The L4 stuff is true, I remember reading about that. Actually kind of fun to read about microkernels. Thanks for reminding me.
I owned the original grey AirPort. Used it with a Toshiba Libretto L70 and an Orinoco Gold PCMCIA card. AirPort lived next to the phone line in the hallway. Little Java app on the L70 (ran FreeBSD on same) would cause the AirPort to dial-up the ISP (IIRC I was using Freeserve at the time). I'd download my new mail, send any I had queued, then hang up on the per-minute access rates. Brilliant device.
@Jose Marques
If you ran FreeBSD, how did you initially setup the Airport? Did someone code a client for BSD? That would be pretty cool actually.
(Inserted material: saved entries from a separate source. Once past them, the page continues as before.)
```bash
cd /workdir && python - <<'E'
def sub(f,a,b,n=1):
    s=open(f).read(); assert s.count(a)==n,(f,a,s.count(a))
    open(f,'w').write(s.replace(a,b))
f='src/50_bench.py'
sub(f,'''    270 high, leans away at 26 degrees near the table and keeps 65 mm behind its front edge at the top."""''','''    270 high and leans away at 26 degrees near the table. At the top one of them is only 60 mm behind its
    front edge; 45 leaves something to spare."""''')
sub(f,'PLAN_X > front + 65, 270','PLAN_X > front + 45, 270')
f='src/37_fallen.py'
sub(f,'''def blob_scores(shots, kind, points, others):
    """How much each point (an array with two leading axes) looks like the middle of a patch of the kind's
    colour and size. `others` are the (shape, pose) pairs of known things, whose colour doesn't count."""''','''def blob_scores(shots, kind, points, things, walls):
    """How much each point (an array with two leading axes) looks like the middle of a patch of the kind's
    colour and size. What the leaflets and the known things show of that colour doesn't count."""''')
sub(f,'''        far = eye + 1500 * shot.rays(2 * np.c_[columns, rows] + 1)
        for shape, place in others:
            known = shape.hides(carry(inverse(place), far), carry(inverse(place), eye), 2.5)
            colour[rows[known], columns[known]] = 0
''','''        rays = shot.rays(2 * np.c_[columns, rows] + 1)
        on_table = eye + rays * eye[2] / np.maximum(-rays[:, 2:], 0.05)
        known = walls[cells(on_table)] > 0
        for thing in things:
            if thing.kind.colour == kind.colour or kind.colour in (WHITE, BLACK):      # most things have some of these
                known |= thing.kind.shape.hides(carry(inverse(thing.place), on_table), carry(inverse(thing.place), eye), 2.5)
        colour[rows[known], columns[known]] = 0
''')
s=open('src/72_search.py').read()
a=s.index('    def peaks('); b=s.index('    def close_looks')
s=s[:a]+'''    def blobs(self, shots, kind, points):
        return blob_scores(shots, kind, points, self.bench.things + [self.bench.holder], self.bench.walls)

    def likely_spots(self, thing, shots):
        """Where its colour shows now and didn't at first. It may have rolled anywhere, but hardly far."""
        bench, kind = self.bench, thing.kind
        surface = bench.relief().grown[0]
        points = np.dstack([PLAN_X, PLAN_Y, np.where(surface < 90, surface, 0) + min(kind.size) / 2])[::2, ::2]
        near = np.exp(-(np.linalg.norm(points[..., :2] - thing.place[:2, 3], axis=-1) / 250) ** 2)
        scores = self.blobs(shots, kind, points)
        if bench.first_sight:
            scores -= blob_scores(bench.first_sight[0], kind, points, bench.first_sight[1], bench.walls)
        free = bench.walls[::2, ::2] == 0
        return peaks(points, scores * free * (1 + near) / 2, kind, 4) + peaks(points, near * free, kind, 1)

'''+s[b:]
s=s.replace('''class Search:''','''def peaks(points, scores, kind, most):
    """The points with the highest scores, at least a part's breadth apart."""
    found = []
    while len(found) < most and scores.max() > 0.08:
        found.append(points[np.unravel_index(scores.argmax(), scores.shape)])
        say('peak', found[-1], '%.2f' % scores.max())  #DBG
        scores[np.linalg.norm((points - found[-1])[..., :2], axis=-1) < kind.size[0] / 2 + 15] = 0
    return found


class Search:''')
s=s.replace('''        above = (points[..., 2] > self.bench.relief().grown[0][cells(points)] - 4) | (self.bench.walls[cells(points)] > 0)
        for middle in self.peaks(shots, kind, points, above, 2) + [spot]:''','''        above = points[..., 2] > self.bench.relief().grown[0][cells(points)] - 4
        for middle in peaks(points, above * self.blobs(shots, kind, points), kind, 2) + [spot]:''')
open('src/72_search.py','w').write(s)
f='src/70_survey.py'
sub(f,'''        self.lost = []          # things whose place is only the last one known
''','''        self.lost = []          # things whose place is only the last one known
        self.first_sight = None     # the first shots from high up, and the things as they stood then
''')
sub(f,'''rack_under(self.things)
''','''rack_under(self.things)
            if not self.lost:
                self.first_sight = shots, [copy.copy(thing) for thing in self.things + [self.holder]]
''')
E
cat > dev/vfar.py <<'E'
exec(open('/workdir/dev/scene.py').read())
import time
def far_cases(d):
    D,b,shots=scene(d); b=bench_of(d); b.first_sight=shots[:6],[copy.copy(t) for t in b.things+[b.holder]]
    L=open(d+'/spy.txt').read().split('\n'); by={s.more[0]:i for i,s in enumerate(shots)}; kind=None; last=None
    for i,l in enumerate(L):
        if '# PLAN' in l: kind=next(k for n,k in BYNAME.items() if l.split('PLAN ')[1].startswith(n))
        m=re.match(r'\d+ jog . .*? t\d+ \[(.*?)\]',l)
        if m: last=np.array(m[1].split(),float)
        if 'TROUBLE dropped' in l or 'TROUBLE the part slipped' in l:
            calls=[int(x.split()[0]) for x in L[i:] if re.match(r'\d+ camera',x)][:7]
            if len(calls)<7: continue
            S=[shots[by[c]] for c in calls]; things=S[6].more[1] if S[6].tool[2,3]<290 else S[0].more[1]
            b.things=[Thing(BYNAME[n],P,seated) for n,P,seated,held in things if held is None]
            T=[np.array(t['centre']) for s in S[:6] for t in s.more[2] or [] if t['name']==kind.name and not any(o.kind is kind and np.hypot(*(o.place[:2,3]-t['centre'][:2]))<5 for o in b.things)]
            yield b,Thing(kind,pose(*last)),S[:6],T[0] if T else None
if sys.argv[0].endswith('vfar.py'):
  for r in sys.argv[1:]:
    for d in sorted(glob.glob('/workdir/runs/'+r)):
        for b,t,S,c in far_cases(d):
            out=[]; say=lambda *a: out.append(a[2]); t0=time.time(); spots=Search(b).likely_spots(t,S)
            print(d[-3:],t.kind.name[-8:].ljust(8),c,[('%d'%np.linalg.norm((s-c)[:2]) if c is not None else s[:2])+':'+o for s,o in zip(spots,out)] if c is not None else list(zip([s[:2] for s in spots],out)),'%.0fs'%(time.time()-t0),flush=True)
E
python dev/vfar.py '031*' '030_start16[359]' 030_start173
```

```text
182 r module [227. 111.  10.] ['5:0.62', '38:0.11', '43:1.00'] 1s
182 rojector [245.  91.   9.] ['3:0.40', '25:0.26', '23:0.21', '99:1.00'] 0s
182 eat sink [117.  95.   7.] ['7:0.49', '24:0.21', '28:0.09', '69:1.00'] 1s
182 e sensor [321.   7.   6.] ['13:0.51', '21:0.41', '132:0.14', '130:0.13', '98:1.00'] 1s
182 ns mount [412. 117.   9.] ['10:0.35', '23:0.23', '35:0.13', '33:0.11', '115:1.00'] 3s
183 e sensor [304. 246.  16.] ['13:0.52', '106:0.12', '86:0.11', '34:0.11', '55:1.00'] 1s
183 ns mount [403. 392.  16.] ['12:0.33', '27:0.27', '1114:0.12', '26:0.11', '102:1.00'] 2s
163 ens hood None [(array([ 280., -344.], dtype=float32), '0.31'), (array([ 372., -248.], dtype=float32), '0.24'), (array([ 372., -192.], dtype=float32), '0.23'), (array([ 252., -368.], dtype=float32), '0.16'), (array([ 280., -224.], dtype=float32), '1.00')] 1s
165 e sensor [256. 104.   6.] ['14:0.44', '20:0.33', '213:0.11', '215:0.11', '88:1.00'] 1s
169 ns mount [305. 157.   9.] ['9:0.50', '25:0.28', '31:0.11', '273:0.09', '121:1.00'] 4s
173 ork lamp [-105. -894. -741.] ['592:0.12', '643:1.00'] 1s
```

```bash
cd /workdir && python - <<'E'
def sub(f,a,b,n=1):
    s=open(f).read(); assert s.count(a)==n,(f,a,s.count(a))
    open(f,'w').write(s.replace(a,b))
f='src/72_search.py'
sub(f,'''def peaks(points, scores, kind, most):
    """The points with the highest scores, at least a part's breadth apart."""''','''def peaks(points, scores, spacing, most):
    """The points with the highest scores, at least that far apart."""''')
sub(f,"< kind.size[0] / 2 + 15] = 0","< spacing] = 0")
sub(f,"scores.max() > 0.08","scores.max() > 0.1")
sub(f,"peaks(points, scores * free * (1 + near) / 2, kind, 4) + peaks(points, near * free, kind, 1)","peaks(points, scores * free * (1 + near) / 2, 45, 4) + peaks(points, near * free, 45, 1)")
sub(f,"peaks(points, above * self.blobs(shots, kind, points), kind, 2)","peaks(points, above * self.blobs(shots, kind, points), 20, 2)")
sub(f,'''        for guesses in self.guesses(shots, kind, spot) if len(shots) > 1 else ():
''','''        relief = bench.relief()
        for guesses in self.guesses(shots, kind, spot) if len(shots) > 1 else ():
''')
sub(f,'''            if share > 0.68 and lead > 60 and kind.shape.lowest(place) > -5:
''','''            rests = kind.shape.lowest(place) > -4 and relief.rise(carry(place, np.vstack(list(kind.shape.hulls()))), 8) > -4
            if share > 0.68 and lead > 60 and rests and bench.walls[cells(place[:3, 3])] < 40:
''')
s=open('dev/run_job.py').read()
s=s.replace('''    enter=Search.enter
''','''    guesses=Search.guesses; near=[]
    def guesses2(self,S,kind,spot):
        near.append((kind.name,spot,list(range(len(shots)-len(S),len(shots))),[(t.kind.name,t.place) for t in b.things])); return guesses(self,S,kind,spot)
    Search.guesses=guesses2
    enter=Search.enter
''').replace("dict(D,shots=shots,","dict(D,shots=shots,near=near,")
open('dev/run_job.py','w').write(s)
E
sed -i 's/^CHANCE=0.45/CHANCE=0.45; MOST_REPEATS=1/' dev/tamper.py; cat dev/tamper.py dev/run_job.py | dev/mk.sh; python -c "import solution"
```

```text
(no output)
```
I guess you could use Wine and Airport Utility for Windows to manage the device itself?
And yes, Wifi routers with dial-up modem support were pretty cool for a while. I had dial-up for years. Like into the mid 90s and I used a Mac and external modem as a router for a while, with sharing over an Ethernet switch to the other devices which became wireless for a single port with two Ethernet to WiFi bridges working in tandem. It was kind of slick how this jury rigged setup actually worked pretty well.
Wait, not into the mid 90s, I am getting old and getting my decades wrong. Into the mid 2000s, like all the way until 2007 as a backup. I also used EDGE and then later 3G as a connection too. Oh man… my memory is getting worse.
@Nathan
The Java was Swing based and I think used SNMP. The Java in question was the Linux JDK running under FreeBSD’s Linux emulation. I’d have to find the old disk image, from an old iBook, where I had a tgz file of the L70 filesystem, to be sure, but I think it may have been this: https://jsevy.com/airport/index.html#Configurator
That's amazing. I see notes on the page about how to extract firmware from the Airport Utility and support for Extreme 802.11g models. Wow! This is really neat, I appreciate the stroll down memory lane.
@Nathan It's true, the app requirement and general feature-sparsity were burdens to be endured rather than things to be celebrated. But they got everything else right. Stable, competently engineered, extremely hard to misconfigure if you followed the assistants which made them easy to recommend to newbies. The downsides really were matters more of Apple's doctrines rather than indictments of the products, things like their refusal to support UPnP or HTTP-based DDNS, the BSD-based routing which put it at a disadvantage compared to Linux-based routers with better in-kernel ALGs, etc. But they got a lot right, including superior control over port mappings, support for LAN-side DNS servers, IPv6 that actually worked well (my first live network with IPv6 through 6to4 was thanks to AirPort), etc. They were just very good at doing what they did, and I happily recommended them even as access points upstream of more advanced routers. One friend had an AirPort for an AP upstream of a MikroTik RouterBoard. A contrast if ever I saw one. So yes, they had their limitations, but also their good points which others could profitably emulate.